P(B) can’t be equal to 0 because if P(B) can’t happen then A given that B happened before can also never happen.

Example: Suppose we toss a fair coin three times. Let the events be: A = “3 Heads” and B=”The first two tosses were heads”. How does the probability for A change if we take the information given by B into account?

Answer: If we toss a coin three times we have eight possible outcomes {HHH, HHT, HTT, HTH, THT, THH, TTH, TTT}. The probability for event A is therefore \frac { 1 }{ 8 } , but if we take in account that B happened before the sample space for A changes to {HHH, HHT}. The Probability for A given that B happened before is therefore \frac { 1 }{ 2 } . We could have calculated this with the formula from above as well. P(A\cap B)=\frac { 1 }{ 2 } as the coin can either land head or tails on the third toss. P(B)= \frac { 2 }{ 8 } as there are two outcomes out of eight that have two heads in the first two tosses. If we put these probabilities in the formula from above we get the same answer as before.

Multiplication Rule

I will just give the multiplication rule at this point as it is the conditional probability formula just rearranged: P(A \cap B)=P(A|B)\cdot P(B)

Law of Total Probability

The Law of Total Probability enables us to calculate the total probability of an event given that we have all the conditioned probabilities of that even. Wo do that by summing up all conditioned probabilities of that event. We need the total probability of an event for the Bayes Theorem that will follow shortly.

P(A)=P(A \cap B_{ 1 }) +P(A \cap B_{ 2 })+P(A \cap B_{ 3 })+...P(A \cap B_{ n }) or P(A)=P(A|B_{ 1 })\cdot P(B_{ 1 })+P(A|B_{ 2 })\cdot P(B_{ 2 })+P(A|B_{ 3 })\cdot P(B_{ 3 })+...P(A|B_{ n })\cdot P(B_{ n })
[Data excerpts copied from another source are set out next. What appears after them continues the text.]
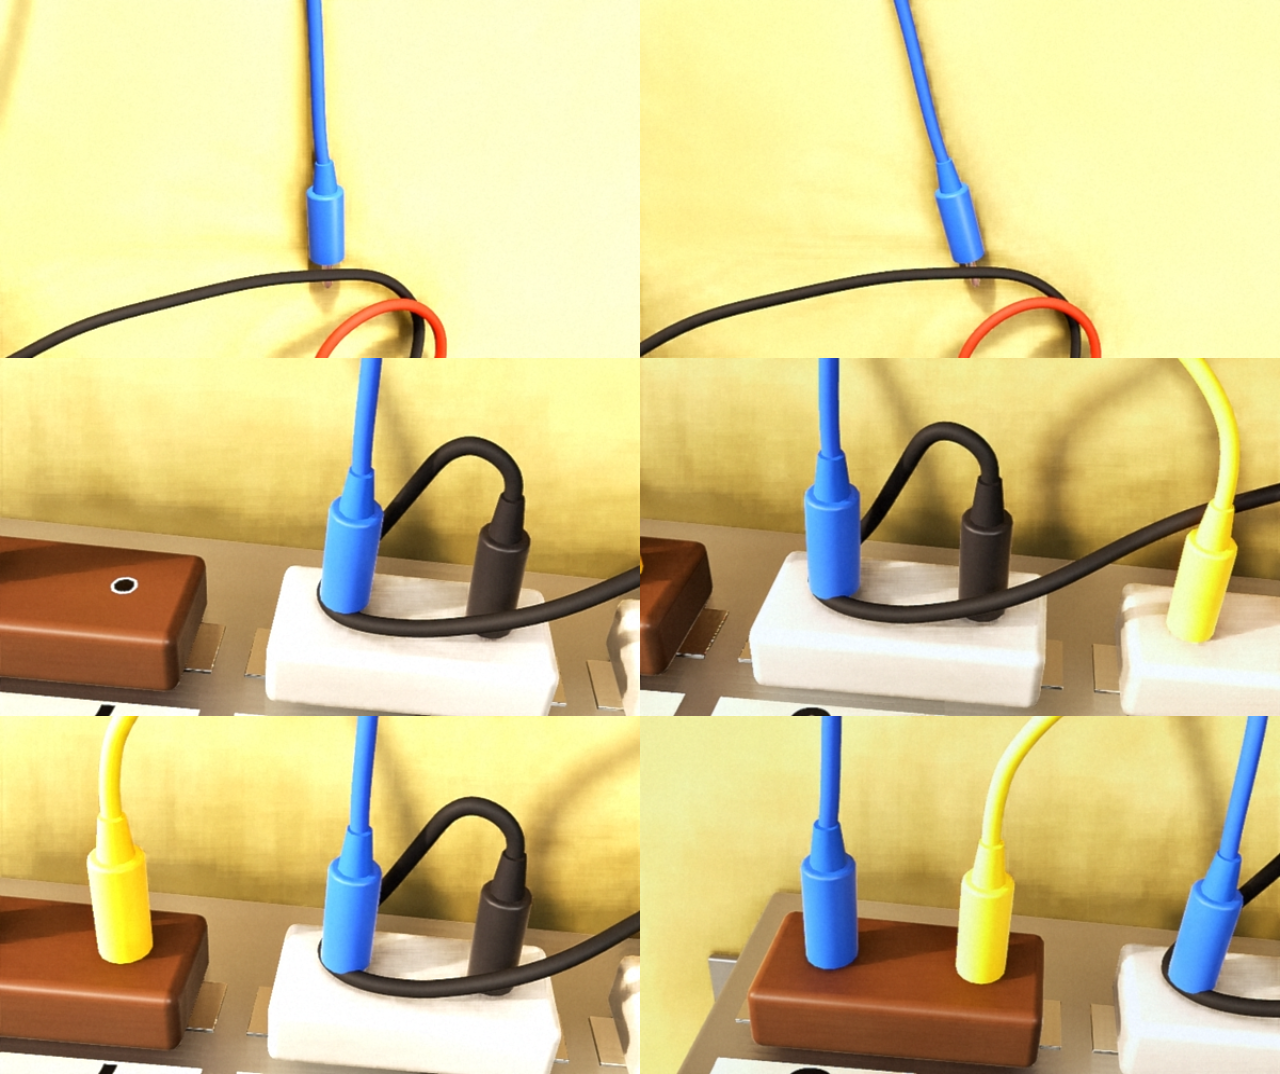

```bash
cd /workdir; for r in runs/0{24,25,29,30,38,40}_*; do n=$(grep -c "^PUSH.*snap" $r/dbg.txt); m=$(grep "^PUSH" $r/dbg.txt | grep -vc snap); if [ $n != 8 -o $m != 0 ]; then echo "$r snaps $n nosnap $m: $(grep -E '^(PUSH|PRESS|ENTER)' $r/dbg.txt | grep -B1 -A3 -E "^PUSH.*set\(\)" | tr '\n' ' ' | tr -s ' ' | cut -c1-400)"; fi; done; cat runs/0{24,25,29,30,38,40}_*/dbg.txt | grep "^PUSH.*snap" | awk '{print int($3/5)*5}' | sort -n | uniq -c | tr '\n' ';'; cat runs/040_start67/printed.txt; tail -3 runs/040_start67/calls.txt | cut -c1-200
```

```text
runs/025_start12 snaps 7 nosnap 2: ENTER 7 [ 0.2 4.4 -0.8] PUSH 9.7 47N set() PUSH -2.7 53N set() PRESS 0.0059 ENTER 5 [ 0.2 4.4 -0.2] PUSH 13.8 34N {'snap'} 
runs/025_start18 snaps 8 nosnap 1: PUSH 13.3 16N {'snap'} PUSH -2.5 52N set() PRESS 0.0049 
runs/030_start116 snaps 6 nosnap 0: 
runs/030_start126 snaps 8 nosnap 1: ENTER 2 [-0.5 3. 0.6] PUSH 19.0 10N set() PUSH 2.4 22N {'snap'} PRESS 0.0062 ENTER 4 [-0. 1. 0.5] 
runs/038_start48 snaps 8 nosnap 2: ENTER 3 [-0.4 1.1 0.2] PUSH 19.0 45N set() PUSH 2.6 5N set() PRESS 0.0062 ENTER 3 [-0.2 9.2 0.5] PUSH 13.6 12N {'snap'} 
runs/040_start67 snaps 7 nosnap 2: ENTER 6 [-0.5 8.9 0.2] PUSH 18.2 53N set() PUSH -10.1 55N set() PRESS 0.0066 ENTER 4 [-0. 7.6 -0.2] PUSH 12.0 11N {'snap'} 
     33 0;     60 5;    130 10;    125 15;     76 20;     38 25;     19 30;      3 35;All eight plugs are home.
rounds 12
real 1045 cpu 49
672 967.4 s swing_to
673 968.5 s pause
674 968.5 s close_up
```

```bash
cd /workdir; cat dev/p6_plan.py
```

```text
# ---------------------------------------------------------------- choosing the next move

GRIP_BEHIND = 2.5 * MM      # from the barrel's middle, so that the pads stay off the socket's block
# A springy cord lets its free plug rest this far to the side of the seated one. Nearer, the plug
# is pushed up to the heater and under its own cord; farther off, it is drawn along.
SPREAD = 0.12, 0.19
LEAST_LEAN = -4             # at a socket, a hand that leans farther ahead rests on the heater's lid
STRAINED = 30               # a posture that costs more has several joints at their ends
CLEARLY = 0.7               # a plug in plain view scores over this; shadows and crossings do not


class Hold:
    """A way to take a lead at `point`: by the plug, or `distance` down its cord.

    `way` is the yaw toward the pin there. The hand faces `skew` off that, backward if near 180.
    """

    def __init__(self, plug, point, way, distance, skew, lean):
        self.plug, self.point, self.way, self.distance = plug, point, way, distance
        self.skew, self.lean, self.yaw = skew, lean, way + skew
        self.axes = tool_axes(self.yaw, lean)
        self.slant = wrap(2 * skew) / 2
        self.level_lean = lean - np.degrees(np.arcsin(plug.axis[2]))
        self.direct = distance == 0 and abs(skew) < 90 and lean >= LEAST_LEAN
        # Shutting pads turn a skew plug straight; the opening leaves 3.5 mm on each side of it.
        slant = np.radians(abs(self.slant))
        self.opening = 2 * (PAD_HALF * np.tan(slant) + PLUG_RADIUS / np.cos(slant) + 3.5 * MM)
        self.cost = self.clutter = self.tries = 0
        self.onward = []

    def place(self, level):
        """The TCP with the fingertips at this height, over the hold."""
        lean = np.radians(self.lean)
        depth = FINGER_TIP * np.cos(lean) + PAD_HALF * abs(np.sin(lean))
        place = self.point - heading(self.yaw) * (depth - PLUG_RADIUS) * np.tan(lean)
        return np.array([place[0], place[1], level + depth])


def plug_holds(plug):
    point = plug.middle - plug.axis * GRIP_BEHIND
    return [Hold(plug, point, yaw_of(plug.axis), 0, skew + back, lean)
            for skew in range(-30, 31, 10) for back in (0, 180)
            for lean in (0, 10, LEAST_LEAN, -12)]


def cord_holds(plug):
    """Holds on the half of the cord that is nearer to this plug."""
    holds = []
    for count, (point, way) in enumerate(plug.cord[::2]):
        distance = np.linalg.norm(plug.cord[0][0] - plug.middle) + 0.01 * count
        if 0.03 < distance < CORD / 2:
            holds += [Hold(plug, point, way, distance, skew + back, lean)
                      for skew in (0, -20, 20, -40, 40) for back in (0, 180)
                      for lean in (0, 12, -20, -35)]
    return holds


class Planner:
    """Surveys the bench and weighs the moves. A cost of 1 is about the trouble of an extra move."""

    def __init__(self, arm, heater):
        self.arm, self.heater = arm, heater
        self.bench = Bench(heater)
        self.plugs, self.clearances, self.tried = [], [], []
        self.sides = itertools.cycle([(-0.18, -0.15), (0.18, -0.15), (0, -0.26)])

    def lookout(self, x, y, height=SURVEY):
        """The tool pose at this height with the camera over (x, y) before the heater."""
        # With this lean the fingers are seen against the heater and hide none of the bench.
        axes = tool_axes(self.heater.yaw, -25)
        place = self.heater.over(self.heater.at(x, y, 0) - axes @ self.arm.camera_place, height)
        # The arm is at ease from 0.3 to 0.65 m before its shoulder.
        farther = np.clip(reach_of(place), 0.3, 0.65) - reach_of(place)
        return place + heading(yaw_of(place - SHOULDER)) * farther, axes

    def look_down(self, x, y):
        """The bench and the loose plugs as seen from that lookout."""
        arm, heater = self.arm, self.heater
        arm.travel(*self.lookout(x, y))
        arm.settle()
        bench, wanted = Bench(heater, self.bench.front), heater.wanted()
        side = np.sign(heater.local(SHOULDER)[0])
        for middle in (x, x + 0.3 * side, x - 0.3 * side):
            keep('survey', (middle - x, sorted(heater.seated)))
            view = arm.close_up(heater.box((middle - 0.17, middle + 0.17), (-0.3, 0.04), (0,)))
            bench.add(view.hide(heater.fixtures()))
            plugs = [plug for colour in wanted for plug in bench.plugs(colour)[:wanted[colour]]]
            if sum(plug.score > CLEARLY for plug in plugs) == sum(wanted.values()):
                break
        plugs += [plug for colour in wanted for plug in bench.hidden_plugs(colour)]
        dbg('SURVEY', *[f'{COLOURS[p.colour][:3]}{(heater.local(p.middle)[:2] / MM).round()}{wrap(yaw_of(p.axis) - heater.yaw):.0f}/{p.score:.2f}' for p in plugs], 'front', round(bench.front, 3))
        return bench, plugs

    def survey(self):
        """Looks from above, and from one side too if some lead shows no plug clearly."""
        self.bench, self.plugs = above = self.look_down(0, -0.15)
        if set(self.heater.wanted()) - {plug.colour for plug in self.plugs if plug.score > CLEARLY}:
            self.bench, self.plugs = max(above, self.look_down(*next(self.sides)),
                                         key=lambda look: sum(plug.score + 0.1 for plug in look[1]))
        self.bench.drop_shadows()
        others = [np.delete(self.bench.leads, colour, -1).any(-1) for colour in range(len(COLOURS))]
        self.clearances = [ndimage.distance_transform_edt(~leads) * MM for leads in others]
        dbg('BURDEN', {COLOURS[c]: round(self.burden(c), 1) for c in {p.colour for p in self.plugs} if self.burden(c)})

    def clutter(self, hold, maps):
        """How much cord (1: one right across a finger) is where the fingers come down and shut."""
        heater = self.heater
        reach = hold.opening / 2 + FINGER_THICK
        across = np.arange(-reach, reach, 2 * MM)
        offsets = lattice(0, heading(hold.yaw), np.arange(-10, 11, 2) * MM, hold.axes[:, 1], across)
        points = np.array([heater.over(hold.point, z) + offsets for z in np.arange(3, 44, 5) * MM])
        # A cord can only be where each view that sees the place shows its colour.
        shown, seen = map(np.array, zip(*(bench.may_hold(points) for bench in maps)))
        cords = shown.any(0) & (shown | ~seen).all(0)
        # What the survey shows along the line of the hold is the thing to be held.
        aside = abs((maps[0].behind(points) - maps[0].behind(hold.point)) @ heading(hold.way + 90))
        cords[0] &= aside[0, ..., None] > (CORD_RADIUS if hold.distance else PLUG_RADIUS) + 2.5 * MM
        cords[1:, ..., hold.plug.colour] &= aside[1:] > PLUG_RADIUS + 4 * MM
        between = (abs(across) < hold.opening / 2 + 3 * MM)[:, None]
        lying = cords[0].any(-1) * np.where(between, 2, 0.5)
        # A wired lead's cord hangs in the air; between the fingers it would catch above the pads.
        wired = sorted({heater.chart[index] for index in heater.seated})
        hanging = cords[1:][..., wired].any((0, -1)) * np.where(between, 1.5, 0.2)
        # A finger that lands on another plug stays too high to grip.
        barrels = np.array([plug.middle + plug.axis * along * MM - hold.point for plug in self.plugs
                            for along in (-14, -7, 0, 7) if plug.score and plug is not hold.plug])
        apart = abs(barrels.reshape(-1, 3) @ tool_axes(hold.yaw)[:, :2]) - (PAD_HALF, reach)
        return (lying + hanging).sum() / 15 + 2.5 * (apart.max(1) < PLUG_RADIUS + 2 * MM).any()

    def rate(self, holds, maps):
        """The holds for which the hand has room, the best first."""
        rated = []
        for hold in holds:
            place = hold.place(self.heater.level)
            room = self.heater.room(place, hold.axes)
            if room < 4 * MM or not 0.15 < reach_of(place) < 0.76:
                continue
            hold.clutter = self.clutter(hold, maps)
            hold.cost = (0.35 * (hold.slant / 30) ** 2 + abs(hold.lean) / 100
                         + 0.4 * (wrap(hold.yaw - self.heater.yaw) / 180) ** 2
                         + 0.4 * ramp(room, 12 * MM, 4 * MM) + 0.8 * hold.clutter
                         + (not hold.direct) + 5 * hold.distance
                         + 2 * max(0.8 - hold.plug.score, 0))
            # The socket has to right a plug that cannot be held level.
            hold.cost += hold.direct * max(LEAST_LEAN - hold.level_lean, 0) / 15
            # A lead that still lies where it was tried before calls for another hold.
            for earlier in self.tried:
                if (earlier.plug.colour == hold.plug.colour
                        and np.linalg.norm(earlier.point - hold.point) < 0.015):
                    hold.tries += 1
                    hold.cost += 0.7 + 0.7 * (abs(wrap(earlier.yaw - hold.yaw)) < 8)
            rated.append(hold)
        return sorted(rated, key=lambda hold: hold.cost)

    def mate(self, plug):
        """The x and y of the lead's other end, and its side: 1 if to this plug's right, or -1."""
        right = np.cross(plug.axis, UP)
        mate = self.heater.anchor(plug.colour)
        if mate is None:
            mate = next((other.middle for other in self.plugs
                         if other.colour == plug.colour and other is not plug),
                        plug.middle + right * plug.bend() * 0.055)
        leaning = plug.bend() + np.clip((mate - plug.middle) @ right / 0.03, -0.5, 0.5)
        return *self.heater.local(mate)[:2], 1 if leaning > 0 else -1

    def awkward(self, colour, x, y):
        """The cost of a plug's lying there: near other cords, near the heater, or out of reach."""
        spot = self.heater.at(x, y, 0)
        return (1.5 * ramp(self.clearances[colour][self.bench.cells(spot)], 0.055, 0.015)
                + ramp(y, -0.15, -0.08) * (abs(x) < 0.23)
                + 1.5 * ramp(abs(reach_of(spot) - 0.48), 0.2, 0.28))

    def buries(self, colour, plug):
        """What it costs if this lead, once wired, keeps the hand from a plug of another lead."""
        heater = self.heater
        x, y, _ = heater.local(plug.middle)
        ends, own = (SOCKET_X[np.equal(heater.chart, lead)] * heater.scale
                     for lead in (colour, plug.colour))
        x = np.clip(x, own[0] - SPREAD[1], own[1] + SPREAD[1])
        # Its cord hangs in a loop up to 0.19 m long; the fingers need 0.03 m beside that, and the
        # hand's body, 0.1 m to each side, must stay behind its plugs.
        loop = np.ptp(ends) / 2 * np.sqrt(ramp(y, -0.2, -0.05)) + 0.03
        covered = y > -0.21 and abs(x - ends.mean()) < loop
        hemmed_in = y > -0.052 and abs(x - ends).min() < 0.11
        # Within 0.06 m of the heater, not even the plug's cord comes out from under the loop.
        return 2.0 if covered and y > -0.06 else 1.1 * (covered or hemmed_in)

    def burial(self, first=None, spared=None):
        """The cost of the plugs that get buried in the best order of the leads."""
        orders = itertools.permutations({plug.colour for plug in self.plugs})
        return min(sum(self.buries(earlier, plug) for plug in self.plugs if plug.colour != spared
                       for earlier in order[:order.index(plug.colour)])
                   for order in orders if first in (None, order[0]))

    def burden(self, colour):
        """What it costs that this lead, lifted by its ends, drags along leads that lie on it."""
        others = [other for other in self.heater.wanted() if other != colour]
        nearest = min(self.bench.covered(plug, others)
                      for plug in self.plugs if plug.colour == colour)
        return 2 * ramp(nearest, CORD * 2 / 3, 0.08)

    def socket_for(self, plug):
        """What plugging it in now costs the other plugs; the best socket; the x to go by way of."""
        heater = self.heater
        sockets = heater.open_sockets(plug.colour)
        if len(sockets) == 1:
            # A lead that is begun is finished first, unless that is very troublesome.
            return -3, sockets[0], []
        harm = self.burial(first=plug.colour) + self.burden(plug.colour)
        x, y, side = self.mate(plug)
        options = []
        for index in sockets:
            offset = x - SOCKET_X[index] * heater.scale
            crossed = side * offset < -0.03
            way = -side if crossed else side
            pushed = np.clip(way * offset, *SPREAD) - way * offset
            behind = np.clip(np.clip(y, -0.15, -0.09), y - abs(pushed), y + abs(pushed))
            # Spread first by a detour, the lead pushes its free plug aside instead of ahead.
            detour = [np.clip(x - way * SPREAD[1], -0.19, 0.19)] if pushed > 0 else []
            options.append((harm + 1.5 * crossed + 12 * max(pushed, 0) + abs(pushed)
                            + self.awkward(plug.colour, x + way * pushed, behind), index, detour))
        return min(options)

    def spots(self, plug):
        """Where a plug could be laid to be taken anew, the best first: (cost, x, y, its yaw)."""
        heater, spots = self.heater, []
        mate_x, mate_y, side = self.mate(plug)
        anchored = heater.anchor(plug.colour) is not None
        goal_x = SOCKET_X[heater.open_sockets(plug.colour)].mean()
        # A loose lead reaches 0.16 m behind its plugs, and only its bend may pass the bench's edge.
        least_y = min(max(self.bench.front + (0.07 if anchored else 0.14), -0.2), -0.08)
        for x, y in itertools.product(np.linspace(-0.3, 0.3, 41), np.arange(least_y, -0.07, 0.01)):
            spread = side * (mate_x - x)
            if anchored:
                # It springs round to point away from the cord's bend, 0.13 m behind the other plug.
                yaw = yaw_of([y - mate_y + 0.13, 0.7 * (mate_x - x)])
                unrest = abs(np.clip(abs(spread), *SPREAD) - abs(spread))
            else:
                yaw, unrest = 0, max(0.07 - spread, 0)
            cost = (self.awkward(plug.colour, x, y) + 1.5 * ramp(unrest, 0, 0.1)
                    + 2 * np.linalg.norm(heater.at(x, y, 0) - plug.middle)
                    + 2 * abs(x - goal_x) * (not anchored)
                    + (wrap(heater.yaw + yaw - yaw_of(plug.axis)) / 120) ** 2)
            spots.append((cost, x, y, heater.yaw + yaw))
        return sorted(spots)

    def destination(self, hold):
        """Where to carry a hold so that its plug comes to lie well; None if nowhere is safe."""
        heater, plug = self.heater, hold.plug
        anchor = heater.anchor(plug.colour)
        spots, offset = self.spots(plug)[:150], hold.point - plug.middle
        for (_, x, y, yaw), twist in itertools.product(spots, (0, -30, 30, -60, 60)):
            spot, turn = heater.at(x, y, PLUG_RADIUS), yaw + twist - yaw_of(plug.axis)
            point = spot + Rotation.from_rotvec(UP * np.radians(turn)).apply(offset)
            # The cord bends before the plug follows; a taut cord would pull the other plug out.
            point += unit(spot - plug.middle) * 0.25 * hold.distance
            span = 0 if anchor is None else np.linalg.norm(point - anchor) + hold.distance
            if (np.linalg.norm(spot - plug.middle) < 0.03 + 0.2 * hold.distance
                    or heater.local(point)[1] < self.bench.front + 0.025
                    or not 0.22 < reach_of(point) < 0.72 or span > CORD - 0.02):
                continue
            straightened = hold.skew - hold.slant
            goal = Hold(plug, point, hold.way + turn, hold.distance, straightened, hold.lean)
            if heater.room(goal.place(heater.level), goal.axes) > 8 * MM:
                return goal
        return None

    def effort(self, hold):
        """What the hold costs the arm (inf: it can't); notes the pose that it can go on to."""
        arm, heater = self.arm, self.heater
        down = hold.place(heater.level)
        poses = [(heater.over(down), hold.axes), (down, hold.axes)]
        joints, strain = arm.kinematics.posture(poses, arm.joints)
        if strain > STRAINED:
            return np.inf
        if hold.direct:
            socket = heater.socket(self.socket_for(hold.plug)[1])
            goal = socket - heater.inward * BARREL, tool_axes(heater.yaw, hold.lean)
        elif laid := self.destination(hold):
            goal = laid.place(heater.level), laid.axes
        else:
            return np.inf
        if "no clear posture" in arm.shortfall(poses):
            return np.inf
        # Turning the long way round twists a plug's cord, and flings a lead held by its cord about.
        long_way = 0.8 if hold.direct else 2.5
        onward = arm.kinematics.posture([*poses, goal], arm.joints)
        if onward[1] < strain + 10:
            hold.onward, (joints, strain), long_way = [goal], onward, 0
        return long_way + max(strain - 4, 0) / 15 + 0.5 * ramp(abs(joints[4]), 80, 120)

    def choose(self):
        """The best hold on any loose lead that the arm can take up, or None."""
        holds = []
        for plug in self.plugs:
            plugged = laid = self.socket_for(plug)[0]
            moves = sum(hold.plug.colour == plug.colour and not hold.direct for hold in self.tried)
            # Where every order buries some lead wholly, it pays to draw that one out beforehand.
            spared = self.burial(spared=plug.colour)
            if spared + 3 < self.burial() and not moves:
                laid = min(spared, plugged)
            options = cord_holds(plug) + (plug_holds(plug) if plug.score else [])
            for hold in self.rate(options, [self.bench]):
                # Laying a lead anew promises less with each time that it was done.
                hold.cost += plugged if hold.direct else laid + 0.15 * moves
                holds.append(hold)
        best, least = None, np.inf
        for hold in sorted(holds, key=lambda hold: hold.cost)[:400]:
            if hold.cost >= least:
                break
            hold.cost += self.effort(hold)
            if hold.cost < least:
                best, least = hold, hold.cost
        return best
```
Sometime the additional information doesn’t change the probability of an event. The events are then independent of each another:

P(A \cap B)=P(A)\cdot P(B) or P(A|B)=P(A)

Example: Let’s take the same events like above; A = “3 Heads” and B = “The first two tosses were heads”: Are events A and B independent?

Answer: P(A) = \frac { 1 }{ 8 } ; P(B) = \frac { 2 }{ 8 } and P(A|B) = \frac { 1 }{ 2 } ; Therefore P(A|B)\neq P(A) and the events are therefore NOT independent.

Bayes’ Theorem:

Bayes’ Theorem allows us to inverse the conditioned probability P(A|B) to P(B|A). Bayes’ Theorem is also the basis of some machine learning algorithms and is used in many cases of probability.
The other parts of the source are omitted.